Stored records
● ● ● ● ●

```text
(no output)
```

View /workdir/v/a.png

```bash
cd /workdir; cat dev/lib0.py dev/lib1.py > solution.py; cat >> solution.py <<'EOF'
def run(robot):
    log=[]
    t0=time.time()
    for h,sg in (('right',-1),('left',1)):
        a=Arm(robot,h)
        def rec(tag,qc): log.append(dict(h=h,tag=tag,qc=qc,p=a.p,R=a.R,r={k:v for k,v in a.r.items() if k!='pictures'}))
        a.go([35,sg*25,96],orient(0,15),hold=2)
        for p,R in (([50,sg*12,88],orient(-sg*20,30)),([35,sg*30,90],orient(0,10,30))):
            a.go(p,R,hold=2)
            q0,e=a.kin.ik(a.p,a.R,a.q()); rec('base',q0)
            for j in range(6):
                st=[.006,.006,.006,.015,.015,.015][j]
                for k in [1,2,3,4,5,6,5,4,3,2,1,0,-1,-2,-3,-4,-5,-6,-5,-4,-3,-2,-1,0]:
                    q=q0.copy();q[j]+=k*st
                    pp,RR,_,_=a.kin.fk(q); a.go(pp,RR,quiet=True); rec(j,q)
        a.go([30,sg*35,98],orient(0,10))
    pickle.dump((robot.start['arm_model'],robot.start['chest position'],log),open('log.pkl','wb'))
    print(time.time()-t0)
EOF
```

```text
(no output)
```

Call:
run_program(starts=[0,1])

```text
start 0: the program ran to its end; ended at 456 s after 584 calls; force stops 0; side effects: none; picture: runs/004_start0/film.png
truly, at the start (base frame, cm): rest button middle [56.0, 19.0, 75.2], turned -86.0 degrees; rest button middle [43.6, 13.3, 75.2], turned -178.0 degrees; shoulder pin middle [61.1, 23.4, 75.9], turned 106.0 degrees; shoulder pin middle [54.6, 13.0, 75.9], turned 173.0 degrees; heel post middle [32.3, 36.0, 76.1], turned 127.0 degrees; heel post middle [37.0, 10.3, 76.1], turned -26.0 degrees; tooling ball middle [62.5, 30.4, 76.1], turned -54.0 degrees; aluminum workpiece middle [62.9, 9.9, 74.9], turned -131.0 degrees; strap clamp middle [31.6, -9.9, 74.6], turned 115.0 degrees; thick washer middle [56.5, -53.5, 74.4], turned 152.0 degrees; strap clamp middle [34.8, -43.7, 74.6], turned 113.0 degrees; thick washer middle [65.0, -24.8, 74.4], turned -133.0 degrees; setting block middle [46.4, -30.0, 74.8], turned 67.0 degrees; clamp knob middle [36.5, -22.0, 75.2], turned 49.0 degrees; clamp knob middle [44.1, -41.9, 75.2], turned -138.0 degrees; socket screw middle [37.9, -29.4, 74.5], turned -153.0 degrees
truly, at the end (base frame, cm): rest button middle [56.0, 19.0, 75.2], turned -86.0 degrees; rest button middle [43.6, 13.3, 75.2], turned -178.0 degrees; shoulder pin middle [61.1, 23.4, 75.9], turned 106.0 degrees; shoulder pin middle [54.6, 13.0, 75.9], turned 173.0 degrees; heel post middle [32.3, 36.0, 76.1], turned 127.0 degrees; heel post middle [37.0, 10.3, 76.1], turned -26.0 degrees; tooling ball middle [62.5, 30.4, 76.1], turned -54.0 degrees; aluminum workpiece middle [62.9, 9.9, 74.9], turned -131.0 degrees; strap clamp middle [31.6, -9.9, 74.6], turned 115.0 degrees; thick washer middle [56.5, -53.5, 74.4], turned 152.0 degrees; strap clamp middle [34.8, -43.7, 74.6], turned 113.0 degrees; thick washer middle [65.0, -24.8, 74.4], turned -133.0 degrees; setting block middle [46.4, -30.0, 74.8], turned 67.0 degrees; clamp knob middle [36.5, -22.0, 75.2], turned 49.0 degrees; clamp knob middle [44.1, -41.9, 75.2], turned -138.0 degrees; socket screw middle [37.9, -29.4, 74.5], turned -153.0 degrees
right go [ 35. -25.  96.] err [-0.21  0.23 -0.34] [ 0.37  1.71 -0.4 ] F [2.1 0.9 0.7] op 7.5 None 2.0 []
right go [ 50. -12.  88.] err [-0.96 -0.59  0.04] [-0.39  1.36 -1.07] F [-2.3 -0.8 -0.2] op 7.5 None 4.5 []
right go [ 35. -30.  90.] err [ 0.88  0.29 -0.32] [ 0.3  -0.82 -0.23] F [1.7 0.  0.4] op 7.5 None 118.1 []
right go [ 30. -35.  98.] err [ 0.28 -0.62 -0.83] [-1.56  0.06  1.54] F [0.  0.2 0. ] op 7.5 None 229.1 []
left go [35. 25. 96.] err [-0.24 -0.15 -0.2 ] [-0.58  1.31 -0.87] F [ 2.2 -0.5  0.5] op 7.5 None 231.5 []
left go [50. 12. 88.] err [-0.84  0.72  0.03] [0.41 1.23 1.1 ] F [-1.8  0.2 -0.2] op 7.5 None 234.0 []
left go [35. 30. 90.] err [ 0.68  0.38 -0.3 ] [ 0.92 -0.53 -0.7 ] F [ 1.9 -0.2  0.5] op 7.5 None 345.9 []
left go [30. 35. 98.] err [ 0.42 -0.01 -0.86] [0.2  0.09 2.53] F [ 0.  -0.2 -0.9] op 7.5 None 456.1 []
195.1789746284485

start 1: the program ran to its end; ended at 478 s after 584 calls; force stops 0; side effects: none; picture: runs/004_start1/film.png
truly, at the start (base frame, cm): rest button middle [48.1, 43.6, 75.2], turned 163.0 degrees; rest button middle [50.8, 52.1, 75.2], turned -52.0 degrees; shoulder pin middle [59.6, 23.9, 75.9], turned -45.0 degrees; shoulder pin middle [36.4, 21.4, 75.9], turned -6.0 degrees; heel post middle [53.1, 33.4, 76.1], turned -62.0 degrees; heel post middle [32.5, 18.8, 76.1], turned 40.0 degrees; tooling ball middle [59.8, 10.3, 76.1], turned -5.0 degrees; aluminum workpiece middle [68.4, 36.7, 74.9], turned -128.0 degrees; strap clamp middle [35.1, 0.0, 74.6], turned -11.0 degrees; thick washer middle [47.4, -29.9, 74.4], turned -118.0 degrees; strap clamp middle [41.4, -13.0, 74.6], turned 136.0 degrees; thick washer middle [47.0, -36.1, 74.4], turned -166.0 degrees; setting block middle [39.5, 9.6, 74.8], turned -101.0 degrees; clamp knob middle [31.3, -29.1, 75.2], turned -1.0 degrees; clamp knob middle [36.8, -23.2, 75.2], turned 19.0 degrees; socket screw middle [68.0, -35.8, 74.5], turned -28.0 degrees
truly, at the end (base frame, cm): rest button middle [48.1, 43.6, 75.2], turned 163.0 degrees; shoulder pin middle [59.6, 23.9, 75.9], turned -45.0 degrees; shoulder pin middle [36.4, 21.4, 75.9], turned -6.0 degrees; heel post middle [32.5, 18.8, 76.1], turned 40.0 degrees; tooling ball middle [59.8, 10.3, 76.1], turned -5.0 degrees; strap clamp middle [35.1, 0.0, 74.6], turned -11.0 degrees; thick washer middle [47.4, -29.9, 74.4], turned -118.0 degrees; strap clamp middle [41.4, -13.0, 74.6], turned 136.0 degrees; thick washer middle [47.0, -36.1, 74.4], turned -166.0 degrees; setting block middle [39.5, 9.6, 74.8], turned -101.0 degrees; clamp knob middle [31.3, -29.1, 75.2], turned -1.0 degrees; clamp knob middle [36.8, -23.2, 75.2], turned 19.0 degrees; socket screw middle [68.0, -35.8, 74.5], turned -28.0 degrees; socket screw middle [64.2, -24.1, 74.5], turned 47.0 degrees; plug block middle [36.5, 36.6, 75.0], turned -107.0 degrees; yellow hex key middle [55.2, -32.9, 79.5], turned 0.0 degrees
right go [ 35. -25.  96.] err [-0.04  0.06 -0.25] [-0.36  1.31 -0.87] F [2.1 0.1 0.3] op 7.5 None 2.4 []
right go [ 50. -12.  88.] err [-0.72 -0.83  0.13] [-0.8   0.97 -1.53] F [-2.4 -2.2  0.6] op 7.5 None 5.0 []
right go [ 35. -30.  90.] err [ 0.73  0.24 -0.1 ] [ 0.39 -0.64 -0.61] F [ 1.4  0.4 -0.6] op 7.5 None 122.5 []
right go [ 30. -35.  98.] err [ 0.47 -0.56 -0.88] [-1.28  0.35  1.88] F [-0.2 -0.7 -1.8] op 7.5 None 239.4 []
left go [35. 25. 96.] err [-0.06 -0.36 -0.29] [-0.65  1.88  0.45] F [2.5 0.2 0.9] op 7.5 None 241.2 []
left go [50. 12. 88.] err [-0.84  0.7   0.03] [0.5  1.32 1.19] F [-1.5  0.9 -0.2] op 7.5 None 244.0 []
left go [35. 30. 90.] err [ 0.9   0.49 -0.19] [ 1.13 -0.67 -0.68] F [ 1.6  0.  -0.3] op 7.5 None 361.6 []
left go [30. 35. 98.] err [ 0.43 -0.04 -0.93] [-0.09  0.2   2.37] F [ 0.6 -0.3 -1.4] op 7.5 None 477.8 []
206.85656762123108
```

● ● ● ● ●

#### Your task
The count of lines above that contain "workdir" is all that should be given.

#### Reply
2